We’ve read the headlines. Extreme weather events from wildfire to floods are forcing governments and companies around the world to consider climate-related risks as they plan for the future. Reducing greenhouse gas (GhG) emissions has been central to these plans and is already under way. According to the Global Carbon Project, the U.S. has seen GhG decline by 0.8% annually from 2013 to 2018, as it turns away from coal power to natural gas and renewable energy sources. This mirrors the downward trend in Europe, with numbers in both regions estimated to jump lower in 2019 as well.
Despite some signs of improvement, there is still great need to reduce emissions globally to combat the threats of climate change, particularly in emerging markets. For example, China and India have been increasing emissions, leading to a still growing – but slowing – global concentration of greenhouse gases. Nonetheless, we believe the recent emissions reduction trajectory in developed markets is a sign of things to come worldwide. As we wrote in our recent Carbon Beta blog, we see budding appetite for carbon pricing regulation as a key accelerator of this transition, with Europe leading in the near-term.
So, with a global energy shift underway across countries and sectors, there are clearly investment implications throughout your portfolio. How should you factor that into your allocation strategy?
Last year, BlackRock put to the test a new developed market equity approach, investing in companies we believe are more prepared for the low-carbon transition. The results thus far have been promising, having generated both positive financial performance and environmental outcomes relative to market-cap weighted benchmarks.

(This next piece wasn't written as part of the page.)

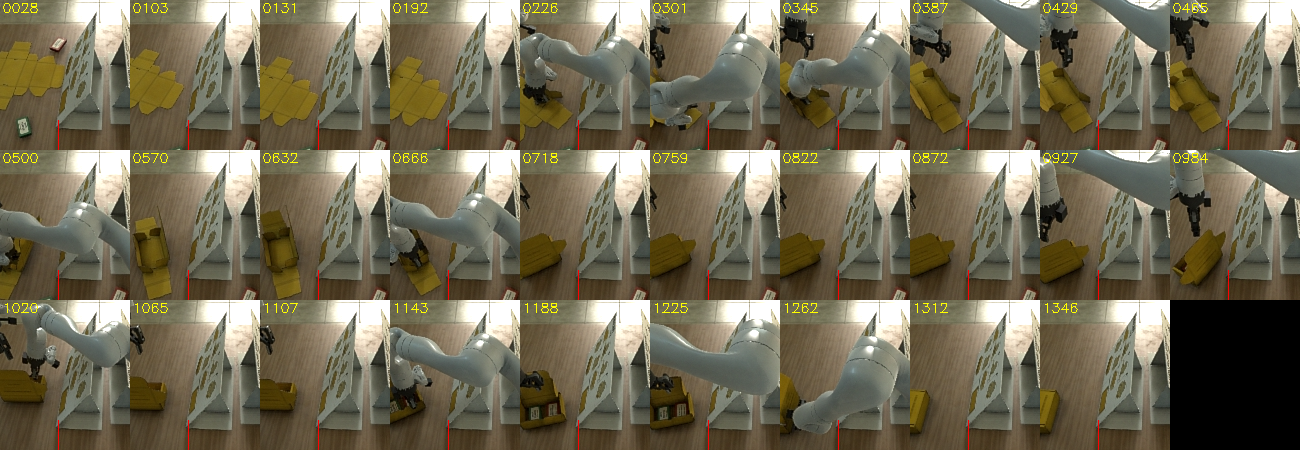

Here are three tips based on what we learned:
1. Assess where companies are going, not just where they are
When looking at whether a company is prepared for the low-carbon transition, investors need to not only understand its current carbon emissions profile (how much it emits versus its annual sales, for example) but also where it is heading. We think that while it’s important to identify companies already operating efficiently and emitting less relative to peers, there’s also benefit in identifying those companies taking their reduction plan seriously and making objective progress toward lower emission targets in the future. Hence, tracking a company’s “emissions momentum” can be a sign of future success. An increasing number of investors and vendors now track and provide carbon metrics from the CDP (formerly the Carbon Disclosure Project), including Bloomberg, MSCI and BlackRock.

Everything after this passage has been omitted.